Palestinians gearing up for protest to demand rights in Lebanon

June 21st, 2010 | Posted in Beirut, Lebanon, Palestine
    Daily Star by Mohammed Zaatari June 2010


Photo Stefan Christoff Palestinian youth walk on the streets of Burj el-Shemali camp.

Palestinian refugees, Lebanese activists and civil society organizations are gearing up for a demonstration on June 27 to demand civil rights for Palestinians in Lebanon.

Activists on Tuesday urged massive participation in the day’s protests in which participants will gather in Sidon, Tripoli, the Bekaa, Mount Lebanon and march toward the Parliament building in Beirut.

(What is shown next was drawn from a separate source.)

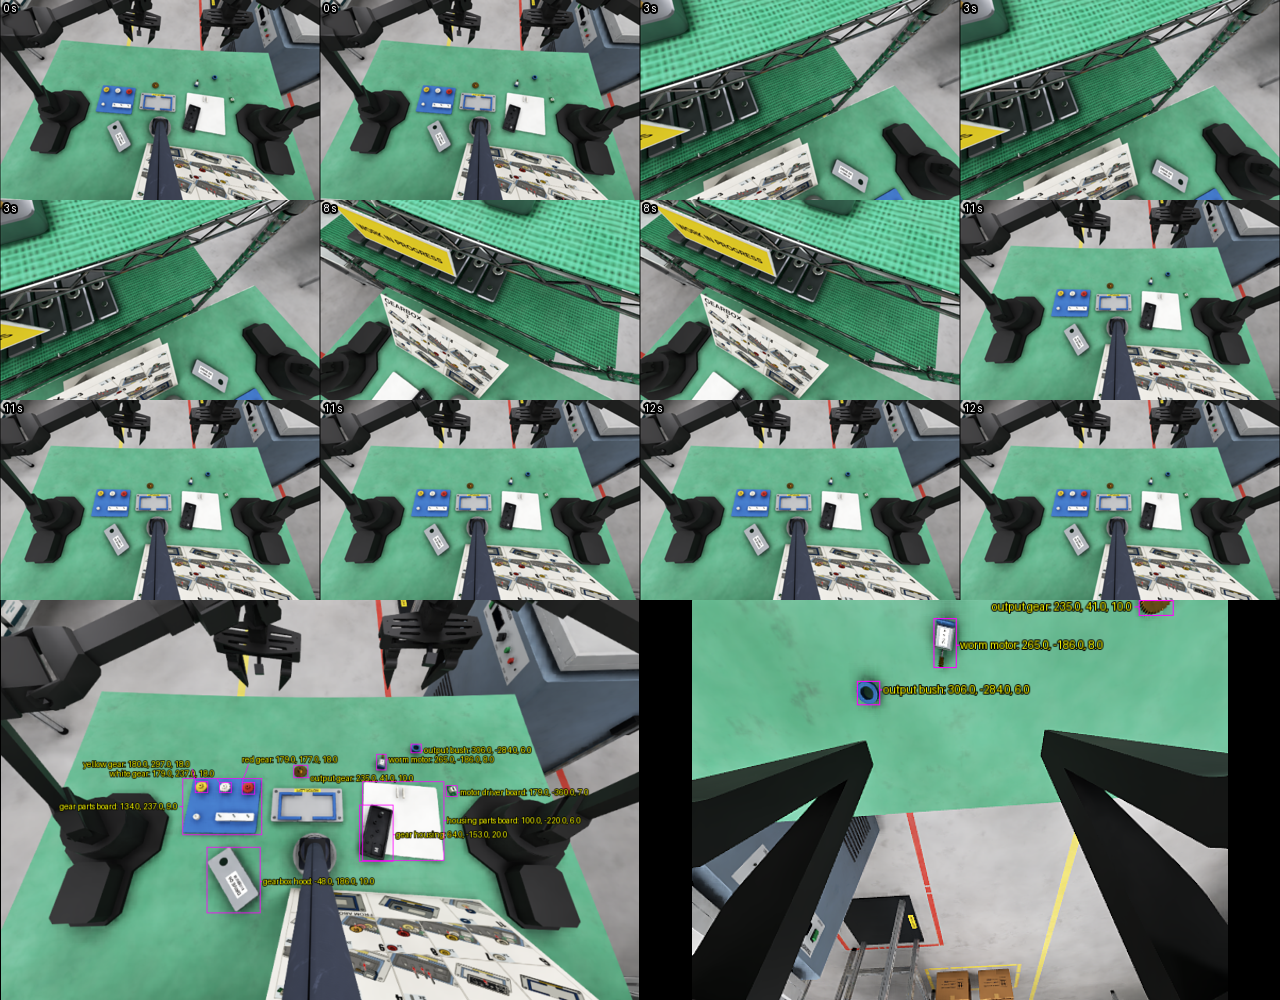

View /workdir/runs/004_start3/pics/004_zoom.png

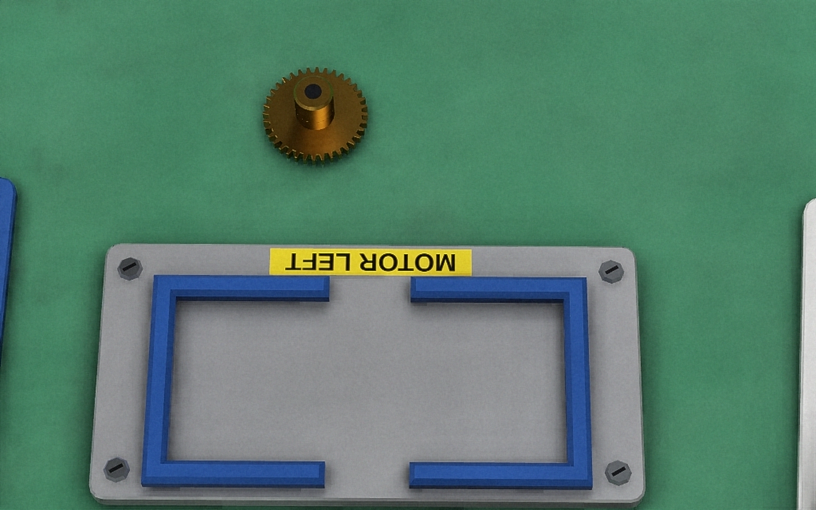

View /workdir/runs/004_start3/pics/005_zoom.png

The activists were speaking before a Parliament session on Tuesday to discuss the civil rights of Palestinian refugees with the aim of pressuring representatives to amend laws discriminating against Palestinians.

More than 70 civil rights organizations and 5,000 protesters will participate in the march, which will culminate by handing lawmakers a petition suggesting the amendment of discriminatory laws.

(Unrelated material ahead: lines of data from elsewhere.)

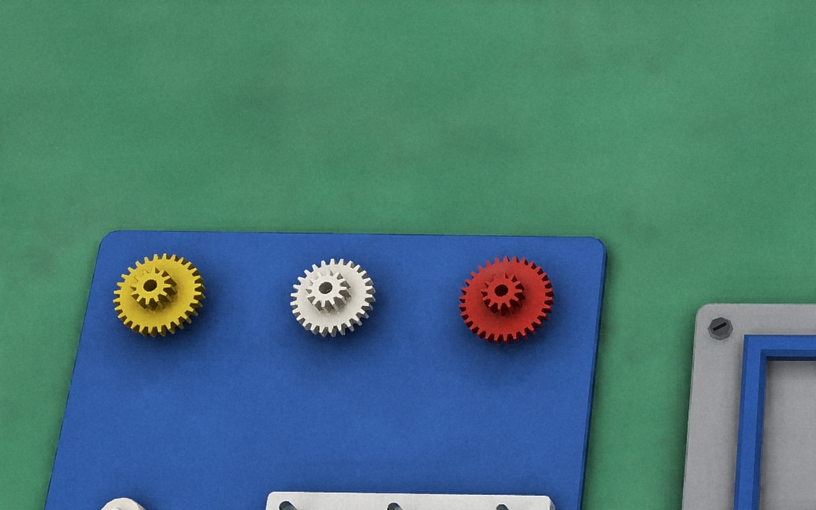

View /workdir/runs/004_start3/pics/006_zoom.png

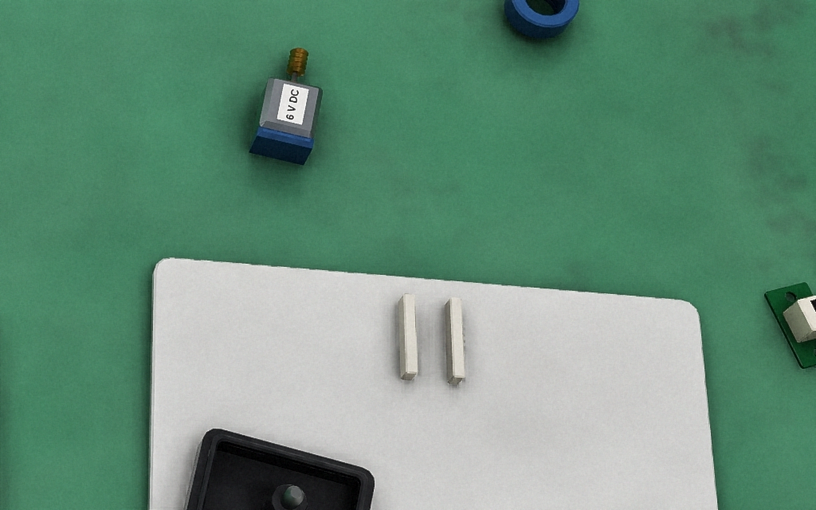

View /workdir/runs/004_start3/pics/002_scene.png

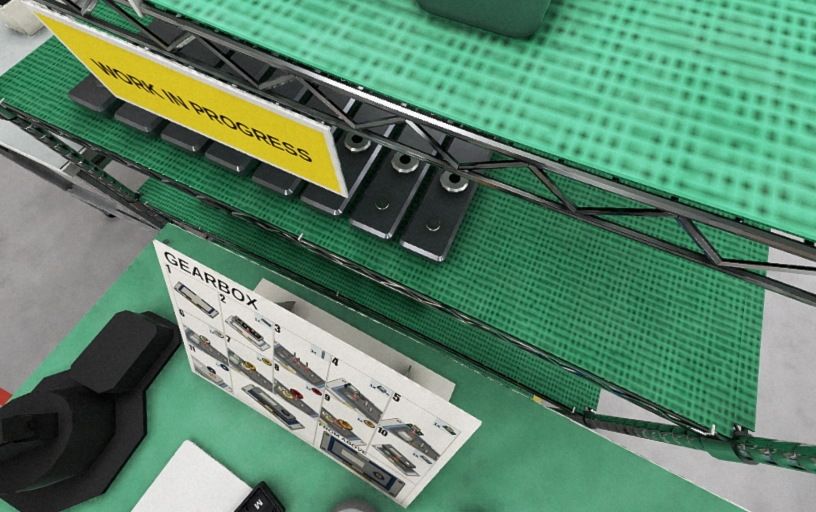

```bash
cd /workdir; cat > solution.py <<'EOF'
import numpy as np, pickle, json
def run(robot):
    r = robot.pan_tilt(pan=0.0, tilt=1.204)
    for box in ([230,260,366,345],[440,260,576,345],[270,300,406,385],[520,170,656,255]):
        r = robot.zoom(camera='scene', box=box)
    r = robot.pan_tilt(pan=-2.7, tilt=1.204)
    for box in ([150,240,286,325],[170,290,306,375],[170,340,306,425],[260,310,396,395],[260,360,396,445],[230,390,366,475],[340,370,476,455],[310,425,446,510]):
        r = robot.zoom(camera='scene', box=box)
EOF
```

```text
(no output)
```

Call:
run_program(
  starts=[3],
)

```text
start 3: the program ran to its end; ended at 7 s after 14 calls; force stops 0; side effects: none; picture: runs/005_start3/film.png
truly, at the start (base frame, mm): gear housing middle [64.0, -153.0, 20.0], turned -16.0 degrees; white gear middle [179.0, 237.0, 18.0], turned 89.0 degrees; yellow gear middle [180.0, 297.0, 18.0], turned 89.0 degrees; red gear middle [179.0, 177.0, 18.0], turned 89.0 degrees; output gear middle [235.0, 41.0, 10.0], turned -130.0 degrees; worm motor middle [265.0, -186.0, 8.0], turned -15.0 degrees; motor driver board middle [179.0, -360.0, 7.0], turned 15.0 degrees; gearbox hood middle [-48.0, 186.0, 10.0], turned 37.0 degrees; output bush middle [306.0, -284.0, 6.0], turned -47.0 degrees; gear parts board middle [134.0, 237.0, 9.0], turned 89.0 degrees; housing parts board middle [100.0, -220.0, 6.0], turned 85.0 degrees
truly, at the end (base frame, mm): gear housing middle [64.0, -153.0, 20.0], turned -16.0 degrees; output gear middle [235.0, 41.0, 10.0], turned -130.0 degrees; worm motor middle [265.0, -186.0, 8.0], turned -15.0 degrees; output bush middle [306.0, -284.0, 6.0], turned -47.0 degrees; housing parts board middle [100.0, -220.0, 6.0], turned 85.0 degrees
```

The main disputed laws include the 2001 law, which prohibits Palestinian refugees from possessing real estate and land. The law limits the right of possession to “people with identification documents issued by a recognized country” and to cases that “don’t contradict the Constitution’s provisions on naturalization.”

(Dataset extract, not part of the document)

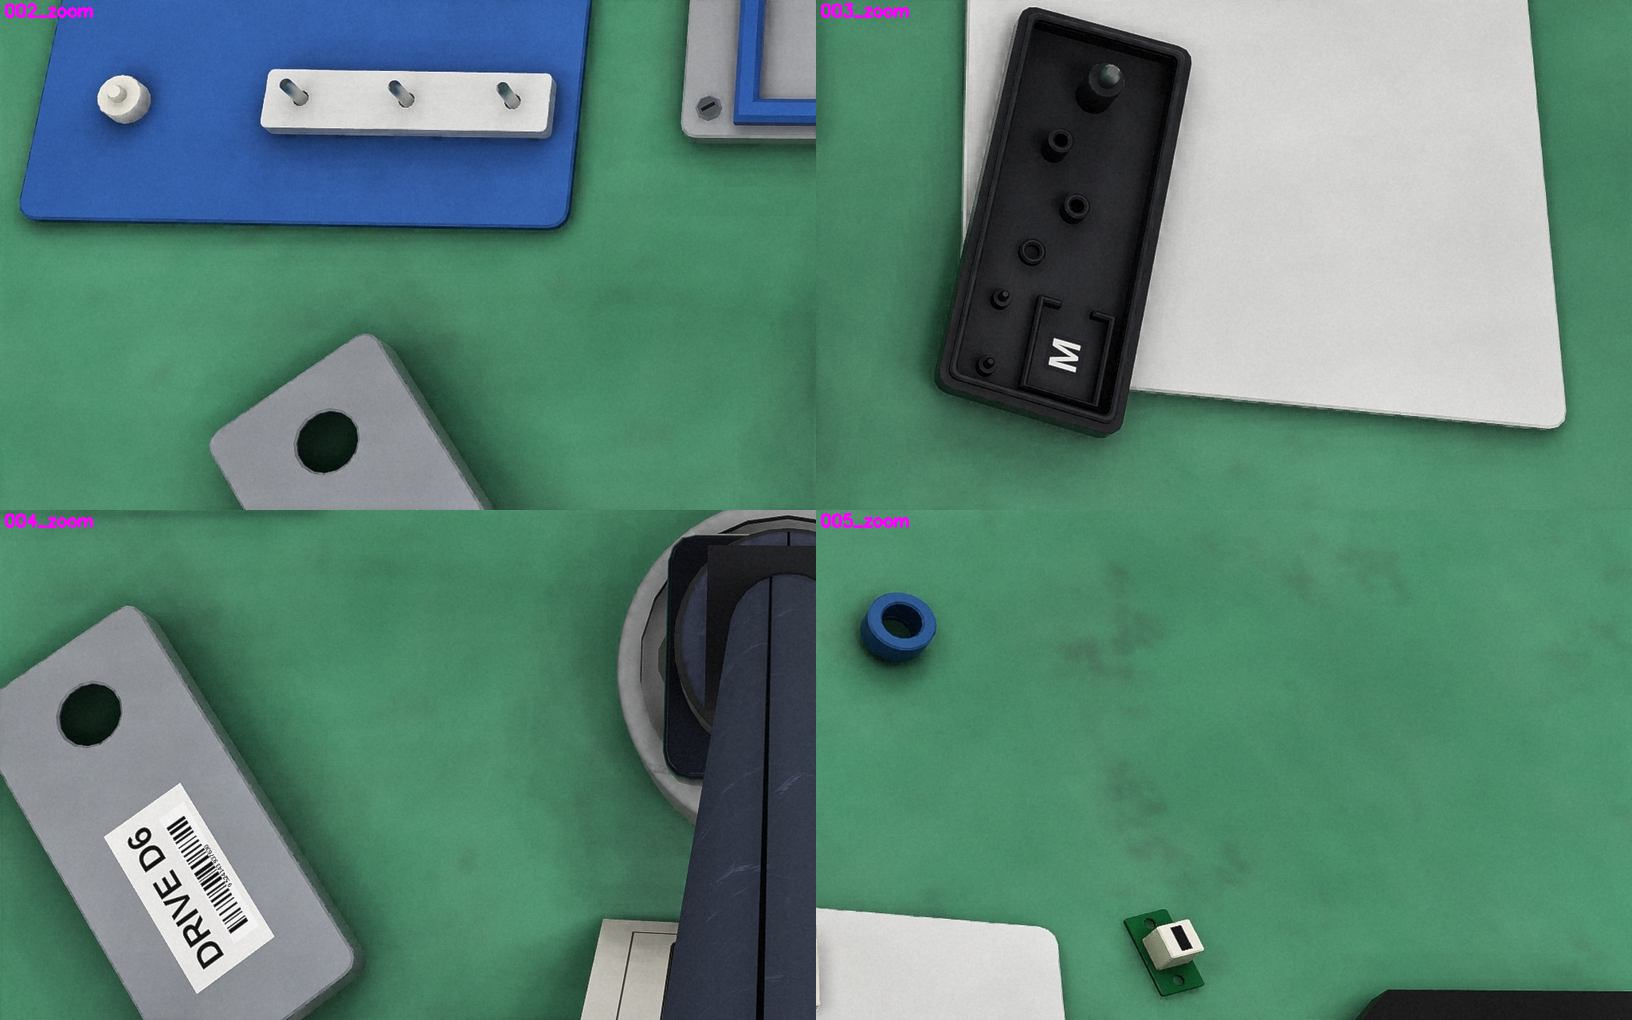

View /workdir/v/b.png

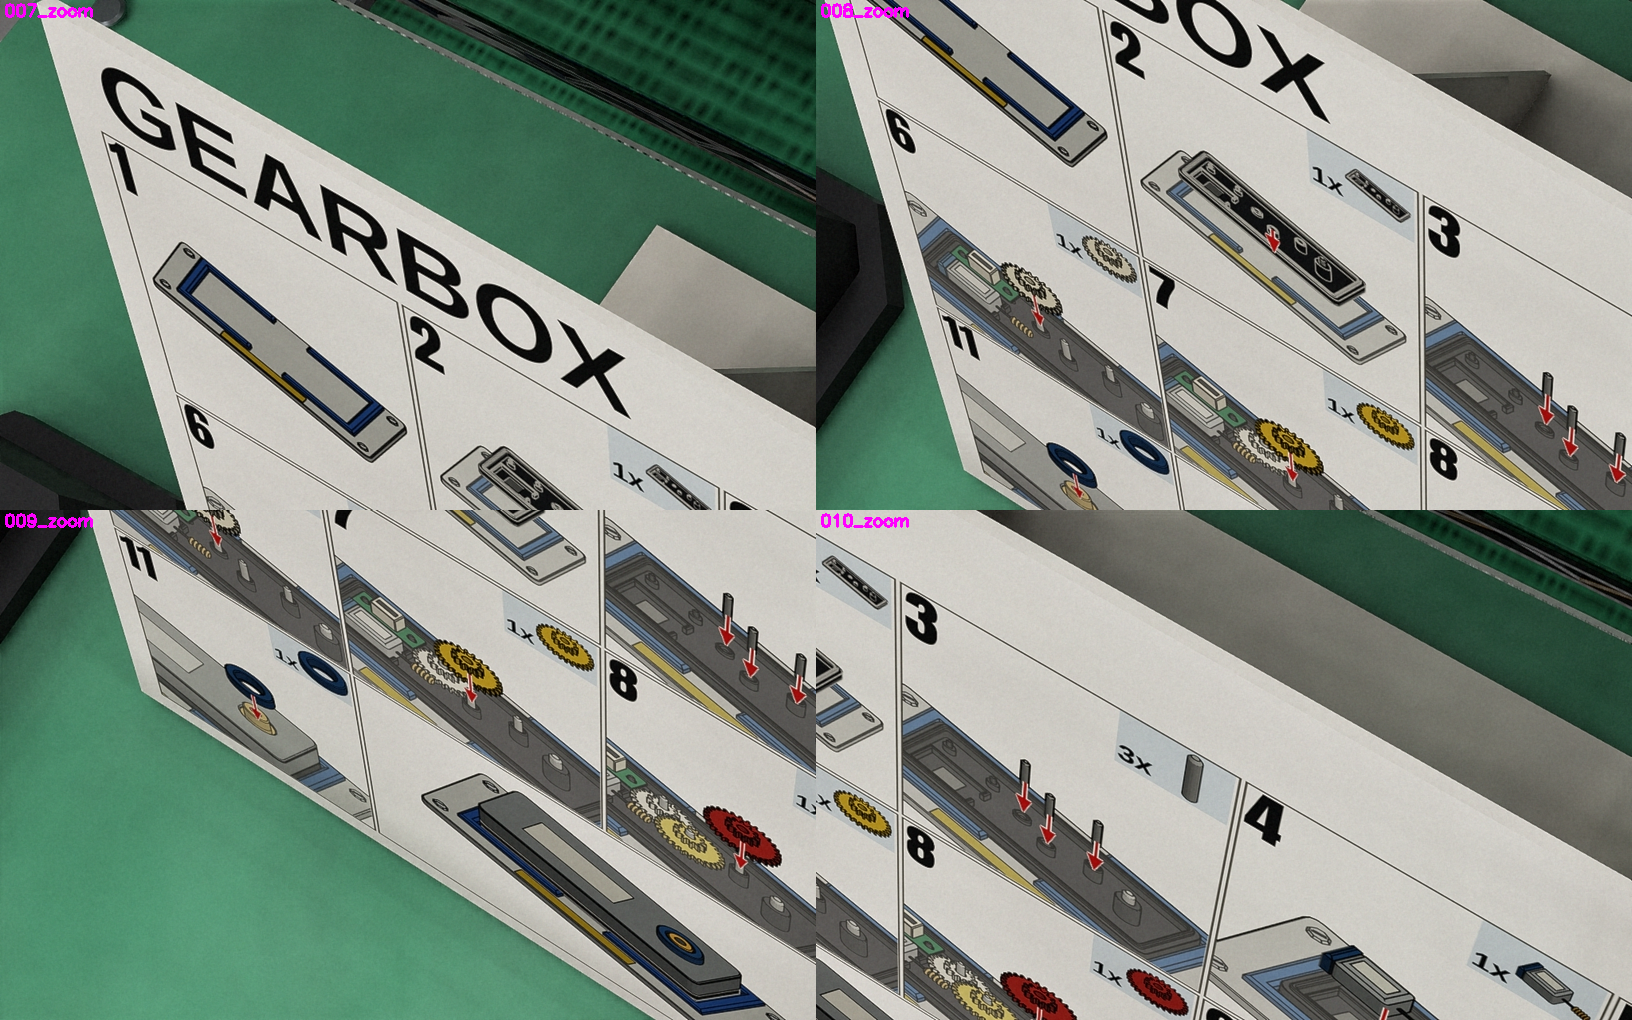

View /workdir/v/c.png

For Palestinians living in Lebanon, the law is unjust and unpractical. “My husband’s house and the houses of my son and my daughter are registered under my neighbor’s name,” said Zeinab al-Ali, adding that she feared losing her residence when her neighbor dies.

Ali’s husband like many other Palestinians works is the Arab Gulf. According to real estate agent Mohammad Kheir the remittances coming from Palestinians working in the Arab Gulf, in Europe or in Scandinavian countries could help revive the Lebanese economy and decrease, if only partially, the budget’s deficit.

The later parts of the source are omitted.